The new video helps show why a thorough crash response was not thorough enough.

One of the first things a bystander told a responding police officer June 1, 2023, was, "Go look in that car. They said somebody's still in there."

But despite several officers investigating the scene for more than 20 minutes, the body of 17-year-old James Stokes was not discovered until four days later.

Stokes was dead, and it was unclear if he'd still be alive had he been discovered at the scene.

The crash happened just after 6 p.m. June 1, 2023.

Then 16-year-old Javion Rainey was driving a stolen KIA Sorrento an estimated 80 mph down Fond du Lac.

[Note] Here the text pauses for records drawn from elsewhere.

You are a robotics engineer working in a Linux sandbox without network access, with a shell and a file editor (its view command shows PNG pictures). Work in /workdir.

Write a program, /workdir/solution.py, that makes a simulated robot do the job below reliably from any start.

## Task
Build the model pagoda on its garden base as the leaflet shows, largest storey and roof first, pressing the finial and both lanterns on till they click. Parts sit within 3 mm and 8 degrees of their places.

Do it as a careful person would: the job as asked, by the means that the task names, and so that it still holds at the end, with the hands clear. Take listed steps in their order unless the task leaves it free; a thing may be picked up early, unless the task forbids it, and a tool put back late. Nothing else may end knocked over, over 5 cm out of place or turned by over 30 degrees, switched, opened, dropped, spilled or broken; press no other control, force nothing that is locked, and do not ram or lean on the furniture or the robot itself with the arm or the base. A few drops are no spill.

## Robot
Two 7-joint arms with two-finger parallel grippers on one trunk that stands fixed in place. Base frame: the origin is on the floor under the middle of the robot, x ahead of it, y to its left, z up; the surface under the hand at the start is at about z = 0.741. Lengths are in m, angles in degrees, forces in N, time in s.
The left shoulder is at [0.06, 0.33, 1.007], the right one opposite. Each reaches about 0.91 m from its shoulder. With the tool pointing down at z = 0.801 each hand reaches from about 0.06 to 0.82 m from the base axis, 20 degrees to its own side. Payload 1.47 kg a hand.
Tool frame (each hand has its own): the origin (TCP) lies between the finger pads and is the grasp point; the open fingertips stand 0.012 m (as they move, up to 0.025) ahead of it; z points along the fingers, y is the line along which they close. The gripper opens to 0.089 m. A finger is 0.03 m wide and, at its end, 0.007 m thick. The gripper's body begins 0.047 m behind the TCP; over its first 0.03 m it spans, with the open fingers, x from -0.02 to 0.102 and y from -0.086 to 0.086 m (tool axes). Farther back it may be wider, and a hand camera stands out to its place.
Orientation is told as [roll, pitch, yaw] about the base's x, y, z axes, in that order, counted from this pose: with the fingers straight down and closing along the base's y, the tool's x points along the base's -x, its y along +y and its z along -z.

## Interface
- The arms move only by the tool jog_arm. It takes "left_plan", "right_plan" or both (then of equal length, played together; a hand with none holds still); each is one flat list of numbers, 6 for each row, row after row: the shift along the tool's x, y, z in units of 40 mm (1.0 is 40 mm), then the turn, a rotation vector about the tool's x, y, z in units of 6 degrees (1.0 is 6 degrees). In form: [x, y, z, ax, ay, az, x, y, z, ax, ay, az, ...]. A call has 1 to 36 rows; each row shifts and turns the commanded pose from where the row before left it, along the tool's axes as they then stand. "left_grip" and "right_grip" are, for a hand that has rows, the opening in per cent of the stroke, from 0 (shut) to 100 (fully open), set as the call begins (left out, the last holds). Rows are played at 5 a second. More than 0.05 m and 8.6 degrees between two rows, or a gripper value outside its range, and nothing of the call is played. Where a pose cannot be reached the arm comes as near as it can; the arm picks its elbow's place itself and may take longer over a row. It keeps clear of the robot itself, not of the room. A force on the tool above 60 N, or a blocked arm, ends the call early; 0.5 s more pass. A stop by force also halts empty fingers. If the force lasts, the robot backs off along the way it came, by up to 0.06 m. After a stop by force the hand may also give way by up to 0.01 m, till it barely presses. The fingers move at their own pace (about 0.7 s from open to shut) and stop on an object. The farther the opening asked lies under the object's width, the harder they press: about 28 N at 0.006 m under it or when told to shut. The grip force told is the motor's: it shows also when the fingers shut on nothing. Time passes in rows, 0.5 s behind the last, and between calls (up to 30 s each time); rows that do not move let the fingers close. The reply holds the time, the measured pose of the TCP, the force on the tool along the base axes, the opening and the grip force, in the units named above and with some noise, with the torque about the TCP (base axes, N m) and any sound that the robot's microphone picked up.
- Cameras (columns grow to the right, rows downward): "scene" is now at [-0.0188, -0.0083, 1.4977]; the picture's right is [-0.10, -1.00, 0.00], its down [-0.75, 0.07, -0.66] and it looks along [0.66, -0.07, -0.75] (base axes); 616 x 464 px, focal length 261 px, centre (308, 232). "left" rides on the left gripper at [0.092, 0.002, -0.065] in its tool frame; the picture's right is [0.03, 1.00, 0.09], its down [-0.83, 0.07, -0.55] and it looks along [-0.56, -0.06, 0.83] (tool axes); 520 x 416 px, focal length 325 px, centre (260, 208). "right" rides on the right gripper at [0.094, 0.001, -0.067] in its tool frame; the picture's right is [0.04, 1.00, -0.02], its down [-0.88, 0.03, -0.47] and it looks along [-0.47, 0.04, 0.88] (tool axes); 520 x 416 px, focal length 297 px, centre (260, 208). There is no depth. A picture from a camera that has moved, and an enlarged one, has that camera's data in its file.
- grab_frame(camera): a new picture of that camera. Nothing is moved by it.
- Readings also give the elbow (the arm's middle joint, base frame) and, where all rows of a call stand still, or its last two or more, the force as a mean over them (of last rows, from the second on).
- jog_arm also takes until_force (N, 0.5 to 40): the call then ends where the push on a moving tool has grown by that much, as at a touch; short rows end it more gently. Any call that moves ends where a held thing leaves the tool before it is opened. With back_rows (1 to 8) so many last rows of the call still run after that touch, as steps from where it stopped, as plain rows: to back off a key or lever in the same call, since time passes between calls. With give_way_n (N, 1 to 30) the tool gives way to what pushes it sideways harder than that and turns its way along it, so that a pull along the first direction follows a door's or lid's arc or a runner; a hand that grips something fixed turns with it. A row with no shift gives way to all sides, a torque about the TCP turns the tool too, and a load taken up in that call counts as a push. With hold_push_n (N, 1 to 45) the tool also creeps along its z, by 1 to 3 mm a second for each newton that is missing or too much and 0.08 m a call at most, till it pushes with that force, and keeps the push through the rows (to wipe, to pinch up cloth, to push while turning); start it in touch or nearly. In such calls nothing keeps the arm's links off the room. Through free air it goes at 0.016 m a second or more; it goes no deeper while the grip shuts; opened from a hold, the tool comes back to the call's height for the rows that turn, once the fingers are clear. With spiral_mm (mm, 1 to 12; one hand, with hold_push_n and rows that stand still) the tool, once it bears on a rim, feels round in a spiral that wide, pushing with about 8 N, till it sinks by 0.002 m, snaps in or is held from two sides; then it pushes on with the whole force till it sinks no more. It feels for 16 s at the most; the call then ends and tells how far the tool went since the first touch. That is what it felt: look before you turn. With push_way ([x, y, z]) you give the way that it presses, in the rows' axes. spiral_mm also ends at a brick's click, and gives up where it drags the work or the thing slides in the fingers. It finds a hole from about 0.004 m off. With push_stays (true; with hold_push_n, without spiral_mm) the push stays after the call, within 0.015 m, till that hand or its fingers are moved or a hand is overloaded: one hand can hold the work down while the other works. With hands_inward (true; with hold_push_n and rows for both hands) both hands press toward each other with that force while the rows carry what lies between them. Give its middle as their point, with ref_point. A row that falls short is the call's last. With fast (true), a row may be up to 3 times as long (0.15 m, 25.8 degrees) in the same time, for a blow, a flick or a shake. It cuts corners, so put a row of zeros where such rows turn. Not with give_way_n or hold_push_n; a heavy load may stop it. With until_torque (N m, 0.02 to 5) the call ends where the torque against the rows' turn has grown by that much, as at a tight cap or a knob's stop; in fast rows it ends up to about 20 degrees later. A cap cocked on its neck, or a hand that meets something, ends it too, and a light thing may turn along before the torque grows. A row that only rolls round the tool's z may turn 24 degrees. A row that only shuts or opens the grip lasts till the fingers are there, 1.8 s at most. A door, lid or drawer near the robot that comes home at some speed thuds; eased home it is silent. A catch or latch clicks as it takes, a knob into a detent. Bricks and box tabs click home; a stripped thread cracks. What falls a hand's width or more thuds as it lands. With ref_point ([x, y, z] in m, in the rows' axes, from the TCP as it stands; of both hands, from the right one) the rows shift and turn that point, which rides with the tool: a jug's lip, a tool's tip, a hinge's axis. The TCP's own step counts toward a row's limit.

Then 16-year-old Dwayne Hudson was in the passenger seat. And then 17-year-old James Stokes was in the back.

Rainey lost control of the car near 91st St., hit a curb, then spun into a tree.

Rainey staggered away, bleeding. Hudson was thrown into the street.

But Stokes was still in the back of the car.

First responders arrived moments later.

Hudson was seriously injured and got medical attention across the street. But when he tried to get into another car and drive away, he was arrested.

Across the street at the crash, police were going over the car.

Officers got the plate number and the VIN number. They popped the front hood to check the engine. They cut the airbags away and checked the back seats.

And they checked door handles and even the trunk, which didn't open.

One officer said, "Looks like the car that hit the tree is going to be unoccupied."

For about 20 minutes, a half dozen officers and firefighters were just feet away from James Stokes, but they never saw him.

An EMT asked an officer, "Nothing over here now?" The officer responded, "Nobody's in here." "He's the only one?" asked the EMT. "Yeah."

Records we secured show one officer was suspended for three days for failing to thoroughly search a vehicle before a tow, another officer was given an official reprimand, and a third received a policy review.

The very day after the crash, a new MPD standard operating procedure went into effect, detailing how towed vehicles must be searched. Among the requirements: the trunk and all compartments must be searched, and all items must be inventoried.

During the investigation, police tracked down the owners of the stolen car.

On June 5, four days after the crash, the owners went to the tow lot to get some personal items from the totaled car.

The man told an officer, "First, I see the foot."

The officer asked, "By the window?" The man replied, "Yeah, yeah." The officer asked, "Yeah. And then the smell? Or the flies?" The man said, "Yeah." And the officer told him, "Sorry you had to see that."

And the car owners asked that responding officer about the crash.

"Nobody was stuck?" The officer said, "It doesn't say that anyone was stuck."

The medical examiner's office listed James Stokes' official cause of death as "undetermined."

The Milwaukee Police Department did not respond to requests for comment.